Wednesday 7 December 2011

Google Brings Dead Sea Scrolls Online

Google is helping museums digitize their historical artifacts and bring them online, helping cultural institutions reach wider audiences.



The Mountain View, Calif.-based tech giant helped the Israel Museum use ultra high-resolution imaging technology to make digital copies of the Dead Sea Scrolls, and then load them to the museum's enhanced site. It also optimized the content so that users searching for text from the Scrolls will be directed to the museum site.


The Scrolls, roughly 2,400 years old but only re-discovered in 1947, include the oldest known biblical manuscripts in existence. They offer insights into life and religion in ancient Jerusalem.


In the first four days of being online, the digital Scrolls were viewed by a million visitors, or approximately the same number of visitors the physical museum records in a whole year.


"This is taking the material to an amazing range of audiences," said James S. Snyder, the museum's director, to the New York Times. "There's no way we would have had the technical capability to do this on our own."

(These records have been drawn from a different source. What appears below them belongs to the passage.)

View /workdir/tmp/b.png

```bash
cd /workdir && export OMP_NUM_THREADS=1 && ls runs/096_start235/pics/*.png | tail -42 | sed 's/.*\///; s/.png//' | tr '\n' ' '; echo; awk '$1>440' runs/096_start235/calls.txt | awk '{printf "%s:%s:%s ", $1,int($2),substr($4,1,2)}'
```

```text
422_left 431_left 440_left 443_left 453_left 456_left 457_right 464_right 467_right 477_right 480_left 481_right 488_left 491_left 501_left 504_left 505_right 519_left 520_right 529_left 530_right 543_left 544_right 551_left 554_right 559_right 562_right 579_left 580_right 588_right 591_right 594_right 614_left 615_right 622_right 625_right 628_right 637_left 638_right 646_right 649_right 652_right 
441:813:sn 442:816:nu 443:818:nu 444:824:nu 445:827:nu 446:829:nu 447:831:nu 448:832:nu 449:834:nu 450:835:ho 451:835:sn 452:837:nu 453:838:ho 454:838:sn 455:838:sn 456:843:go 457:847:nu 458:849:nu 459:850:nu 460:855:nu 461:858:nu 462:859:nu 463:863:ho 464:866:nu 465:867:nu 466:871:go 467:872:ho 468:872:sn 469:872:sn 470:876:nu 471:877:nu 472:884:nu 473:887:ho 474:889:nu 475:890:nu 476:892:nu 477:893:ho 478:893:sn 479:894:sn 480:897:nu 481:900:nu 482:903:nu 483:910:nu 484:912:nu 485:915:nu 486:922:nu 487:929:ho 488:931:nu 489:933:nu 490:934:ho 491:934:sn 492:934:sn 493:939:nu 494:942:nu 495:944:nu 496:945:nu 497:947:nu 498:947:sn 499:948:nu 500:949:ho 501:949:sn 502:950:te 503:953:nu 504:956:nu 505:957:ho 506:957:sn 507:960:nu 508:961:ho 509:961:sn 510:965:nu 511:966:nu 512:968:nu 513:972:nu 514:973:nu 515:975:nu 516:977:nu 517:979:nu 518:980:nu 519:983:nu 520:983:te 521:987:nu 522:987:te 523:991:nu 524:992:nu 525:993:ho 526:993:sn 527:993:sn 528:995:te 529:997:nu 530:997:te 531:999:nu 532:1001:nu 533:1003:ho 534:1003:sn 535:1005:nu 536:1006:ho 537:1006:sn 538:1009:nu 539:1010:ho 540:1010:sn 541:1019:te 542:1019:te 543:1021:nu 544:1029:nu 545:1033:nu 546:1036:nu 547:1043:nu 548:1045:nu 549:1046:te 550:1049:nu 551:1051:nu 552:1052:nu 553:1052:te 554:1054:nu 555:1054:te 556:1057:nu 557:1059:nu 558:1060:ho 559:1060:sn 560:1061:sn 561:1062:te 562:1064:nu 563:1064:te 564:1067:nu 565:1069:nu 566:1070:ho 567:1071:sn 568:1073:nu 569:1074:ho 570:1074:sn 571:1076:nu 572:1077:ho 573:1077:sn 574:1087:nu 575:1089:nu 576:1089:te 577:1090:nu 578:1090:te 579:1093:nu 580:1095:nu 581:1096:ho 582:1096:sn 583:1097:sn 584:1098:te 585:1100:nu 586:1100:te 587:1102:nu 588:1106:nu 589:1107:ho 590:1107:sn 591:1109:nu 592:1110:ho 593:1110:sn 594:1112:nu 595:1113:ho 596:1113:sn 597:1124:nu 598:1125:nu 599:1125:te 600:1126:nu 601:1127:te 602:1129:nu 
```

Bringing the Scrolls online was the first of two pilot projects that launched the Google Cultural Institute, with another effort bringing online the photos and documents of Israel's Yad Vashem Holocaust memorial. The Paris-based institute incorporates the Google Art Project, which uses Google Street View technology to allow digital views of the art and layouts of 17 leading museums around the world, including New York's Museum of Modern Art, the National Gallery in London and the Gemaeldegalerie in Berlin.


It also follows efforts by various museums to make better use of mobile technologies, and especially social media, by creating sophisticated apps that serve as guides through their collections.


Other forthcoming Google Cultural Institute projects include developing online galleries for France's Palace of Versailles and South Africa's Nelson Mandela Foundation. The institute also plans to create a standard set of tools that any cultural institution could use to digitize its collection on its own.